Il futuro Fairline è dunque un bel mix di Europa: design italiano, architettura navale olandese e artigianalità inglese…
«Si è creata la giusta combinazione di protagonisti importanti che hanno dato vita a un team equilibrato. Il designer italiano ha la creatività nel sangue ed è l’istinto messo su carta e, quindi, a me spetta il ruolo di introdurre il cambiamento. Questa collaborazione mi ricorda il periodo tra gli anni ’50 e ’60, quando famose case automobilistiche britanniche e le case di stile italiane Pininfarina, Touring Superleggera e Zagato hanno dato vita ad alcuni dei più eleganti e classici design del mondo».

Come sarà il cambiamento e su quali barche lo vedremo?
«La gamma Fairline va da 40’ ai 95’ di lunghezza.
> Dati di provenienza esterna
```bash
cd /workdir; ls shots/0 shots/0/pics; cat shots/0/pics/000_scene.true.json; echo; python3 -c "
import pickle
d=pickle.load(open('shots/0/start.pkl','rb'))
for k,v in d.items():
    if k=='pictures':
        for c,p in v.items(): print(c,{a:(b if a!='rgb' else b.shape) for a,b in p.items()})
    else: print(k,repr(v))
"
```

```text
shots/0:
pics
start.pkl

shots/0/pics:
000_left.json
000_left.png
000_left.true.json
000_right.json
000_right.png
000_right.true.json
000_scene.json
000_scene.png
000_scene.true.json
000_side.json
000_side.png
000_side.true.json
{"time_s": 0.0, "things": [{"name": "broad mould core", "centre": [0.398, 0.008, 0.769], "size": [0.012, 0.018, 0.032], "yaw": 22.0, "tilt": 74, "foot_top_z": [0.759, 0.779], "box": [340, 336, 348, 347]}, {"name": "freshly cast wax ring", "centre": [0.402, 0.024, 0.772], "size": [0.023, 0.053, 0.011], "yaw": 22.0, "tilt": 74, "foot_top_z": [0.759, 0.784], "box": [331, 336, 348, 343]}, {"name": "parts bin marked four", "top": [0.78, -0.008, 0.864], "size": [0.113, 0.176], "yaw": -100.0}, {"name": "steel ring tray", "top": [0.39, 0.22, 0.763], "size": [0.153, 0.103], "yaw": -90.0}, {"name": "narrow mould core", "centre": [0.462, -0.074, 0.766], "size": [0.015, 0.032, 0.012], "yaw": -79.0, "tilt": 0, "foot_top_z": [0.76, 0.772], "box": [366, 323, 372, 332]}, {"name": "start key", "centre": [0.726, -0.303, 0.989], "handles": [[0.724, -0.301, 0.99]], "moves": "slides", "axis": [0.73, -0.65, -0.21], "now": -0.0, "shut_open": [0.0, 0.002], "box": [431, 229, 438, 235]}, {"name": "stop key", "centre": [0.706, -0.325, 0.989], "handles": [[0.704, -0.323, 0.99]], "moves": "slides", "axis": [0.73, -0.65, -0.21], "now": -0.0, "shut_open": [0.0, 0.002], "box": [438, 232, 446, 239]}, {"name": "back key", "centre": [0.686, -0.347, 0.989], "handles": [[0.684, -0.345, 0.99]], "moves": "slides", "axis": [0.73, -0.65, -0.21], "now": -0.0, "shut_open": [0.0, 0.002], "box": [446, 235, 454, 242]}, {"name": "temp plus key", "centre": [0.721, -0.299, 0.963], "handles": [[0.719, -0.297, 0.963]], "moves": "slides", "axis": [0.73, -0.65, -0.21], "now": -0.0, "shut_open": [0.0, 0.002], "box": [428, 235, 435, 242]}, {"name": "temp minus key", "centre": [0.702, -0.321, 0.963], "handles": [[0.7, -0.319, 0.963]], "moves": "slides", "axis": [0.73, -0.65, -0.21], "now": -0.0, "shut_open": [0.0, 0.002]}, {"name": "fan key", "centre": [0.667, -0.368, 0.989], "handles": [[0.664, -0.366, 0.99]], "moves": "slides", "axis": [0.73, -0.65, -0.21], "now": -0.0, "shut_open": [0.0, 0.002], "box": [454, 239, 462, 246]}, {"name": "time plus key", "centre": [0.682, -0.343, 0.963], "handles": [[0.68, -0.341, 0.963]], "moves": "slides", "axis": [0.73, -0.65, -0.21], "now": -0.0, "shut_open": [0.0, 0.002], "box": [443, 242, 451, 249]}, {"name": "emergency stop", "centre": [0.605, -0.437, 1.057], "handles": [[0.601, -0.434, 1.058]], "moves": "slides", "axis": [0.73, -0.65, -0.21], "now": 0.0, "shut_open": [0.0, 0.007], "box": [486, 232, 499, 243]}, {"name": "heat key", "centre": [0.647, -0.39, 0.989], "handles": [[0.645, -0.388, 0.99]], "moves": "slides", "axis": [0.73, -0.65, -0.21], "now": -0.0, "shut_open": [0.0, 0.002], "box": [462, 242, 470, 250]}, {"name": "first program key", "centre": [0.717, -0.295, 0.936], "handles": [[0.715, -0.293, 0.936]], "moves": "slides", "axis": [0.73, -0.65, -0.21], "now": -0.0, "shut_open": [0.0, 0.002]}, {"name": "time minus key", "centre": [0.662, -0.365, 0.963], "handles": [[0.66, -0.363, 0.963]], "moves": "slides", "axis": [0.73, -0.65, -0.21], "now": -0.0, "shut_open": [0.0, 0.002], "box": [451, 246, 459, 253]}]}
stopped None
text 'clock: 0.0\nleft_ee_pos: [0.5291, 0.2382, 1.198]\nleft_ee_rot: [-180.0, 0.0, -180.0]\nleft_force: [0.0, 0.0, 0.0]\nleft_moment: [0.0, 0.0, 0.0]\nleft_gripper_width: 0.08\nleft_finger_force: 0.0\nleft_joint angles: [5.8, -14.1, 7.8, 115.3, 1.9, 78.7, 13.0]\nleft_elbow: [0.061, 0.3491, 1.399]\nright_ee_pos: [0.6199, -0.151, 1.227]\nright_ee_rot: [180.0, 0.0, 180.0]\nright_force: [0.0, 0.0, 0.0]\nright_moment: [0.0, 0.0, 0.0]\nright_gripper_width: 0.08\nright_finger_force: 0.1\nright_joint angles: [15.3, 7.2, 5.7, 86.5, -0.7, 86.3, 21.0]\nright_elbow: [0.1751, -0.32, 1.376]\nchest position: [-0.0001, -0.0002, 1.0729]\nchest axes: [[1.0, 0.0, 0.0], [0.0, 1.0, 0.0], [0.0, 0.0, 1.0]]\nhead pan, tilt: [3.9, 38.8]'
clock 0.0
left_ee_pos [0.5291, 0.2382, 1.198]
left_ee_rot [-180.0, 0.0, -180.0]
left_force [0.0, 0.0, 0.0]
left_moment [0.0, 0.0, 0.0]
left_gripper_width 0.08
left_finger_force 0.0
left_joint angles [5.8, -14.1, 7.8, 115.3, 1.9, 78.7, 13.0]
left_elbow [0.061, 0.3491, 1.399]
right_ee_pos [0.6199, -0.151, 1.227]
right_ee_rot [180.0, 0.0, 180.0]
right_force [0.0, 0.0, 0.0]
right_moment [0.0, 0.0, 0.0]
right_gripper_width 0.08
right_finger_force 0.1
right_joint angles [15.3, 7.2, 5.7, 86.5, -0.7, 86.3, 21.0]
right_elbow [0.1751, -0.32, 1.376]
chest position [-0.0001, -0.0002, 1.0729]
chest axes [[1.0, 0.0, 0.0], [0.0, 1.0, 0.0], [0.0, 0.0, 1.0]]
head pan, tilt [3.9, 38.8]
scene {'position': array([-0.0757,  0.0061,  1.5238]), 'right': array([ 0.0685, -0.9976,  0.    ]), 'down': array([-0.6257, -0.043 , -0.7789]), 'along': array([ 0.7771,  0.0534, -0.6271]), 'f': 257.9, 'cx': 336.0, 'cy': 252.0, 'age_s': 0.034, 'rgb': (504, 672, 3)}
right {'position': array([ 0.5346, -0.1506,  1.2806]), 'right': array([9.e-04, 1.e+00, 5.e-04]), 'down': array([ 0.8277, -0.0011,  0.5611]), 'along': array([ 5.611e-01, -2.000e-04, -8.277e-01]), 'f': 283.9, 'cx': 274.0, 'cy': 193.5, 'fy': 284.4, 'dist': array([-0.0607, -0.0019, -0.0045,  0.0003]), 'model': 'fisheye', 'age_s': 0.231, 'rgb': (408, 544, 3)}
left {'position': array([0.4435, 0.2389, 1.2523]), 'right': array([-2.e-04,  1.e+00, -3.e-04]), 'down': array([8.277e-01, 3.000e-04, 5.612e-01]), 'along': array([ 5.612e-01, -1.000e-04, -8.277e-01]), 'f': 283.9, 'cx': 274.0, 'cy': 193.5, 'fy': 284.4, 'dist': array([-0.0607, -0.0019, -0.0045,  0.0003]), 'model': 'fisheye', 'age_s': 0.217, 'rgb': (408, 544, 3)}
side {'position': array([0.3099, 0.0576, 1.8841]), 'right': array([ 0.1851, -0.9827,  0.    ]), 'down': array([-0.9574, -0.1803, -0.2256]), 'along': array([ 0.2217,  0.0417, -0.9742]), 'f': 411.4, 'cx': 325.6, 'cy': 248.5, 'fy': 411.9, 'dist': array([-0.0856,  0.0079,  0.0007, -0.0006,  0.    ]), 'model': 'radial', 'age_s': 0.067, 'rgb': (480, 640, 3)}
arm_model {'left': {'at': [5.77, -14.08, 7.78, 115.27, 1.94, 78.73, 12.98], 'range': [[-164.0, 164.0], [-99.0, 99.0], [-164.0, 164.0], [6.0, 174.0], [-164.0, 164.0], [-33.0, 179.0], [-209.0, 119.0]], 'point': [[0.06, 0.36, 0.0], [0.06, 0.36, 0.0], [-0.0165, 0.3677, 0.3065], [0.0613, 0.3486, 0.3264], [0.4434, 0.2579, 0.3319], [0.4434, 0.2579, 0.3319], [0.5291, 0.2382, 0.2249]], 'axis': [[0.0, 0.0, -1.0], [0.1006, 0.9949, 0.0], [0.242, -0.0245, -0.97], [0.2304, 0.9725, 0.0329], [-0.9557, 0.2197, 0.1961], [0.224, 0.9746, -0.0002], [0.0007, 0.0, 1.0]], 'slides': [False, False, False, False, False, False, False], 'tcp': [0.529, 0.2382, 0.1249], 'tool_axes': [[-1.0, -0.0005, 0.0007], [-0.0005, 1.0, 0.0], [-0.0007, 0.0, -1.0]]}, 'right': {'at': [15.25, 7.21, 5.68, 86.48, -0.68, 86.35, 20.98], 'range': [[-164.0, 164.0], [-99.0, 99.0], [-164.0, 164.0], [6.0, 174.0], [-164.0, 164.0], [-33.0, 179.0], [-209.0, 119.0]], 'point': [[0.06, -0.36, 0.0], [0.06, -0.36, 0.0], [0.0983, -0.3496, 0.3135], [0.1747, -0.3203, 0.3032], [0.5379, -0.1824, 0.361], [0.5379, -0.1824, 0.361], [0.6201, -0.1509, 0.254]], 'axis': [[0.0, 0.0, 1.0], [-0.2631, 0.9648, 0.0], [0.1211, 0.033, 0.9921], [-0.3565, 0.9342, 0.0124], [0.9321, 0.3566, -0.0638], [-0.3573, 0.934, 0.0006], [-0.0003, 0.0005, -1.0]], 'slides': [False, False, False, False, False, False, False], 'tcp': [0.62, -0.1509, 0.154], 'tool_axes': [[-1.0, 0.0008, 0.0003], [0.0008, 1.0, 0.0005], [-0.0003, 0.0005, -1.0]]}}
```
Attualmente sto lavorando a un progetto ambizioso del nuovo Targa 63’ GTO con linee sportive, skylight di vetro a prua per portare luce nella cabina vip e una ricerca, negli interni, per valorizzare gli spazi dell’armatoriale con vetrate a murata, mai vista a bordo di una barca di queste dimensioni e una plancetta di poppa che non esito a definire esagerata». Mai pensato alla grande serie? «Per ora preferisco concentrarmi sulla nicchia dei superyacht anche se lavorare con un cantiere che fa grandi numeri sarà, prima o poi, un percorso da esplorare». Quando le viene l’ispirazione disegna a matita o al computer? «Foglio bianco e matita o su tablet. Parto con uno schizzo, disegno soprattutto di notte, il momento in cui riesco ad esprimere al meglio la mia creatività». Un’ultima domanda, perché è tornato a Trieste e non ha scelto Milano o Montecarlo? «Diciamo un ritorno alle origini. Qui ho una qualità di vita che non avrei altrove e nelle giornate terse si può vedere tutto il golfo di Trieste fino alla Croazia. Così l’ispirazione arriva da sola e quando voglio salgo a bordo del mio Chris Caft e vado a fare il bagno».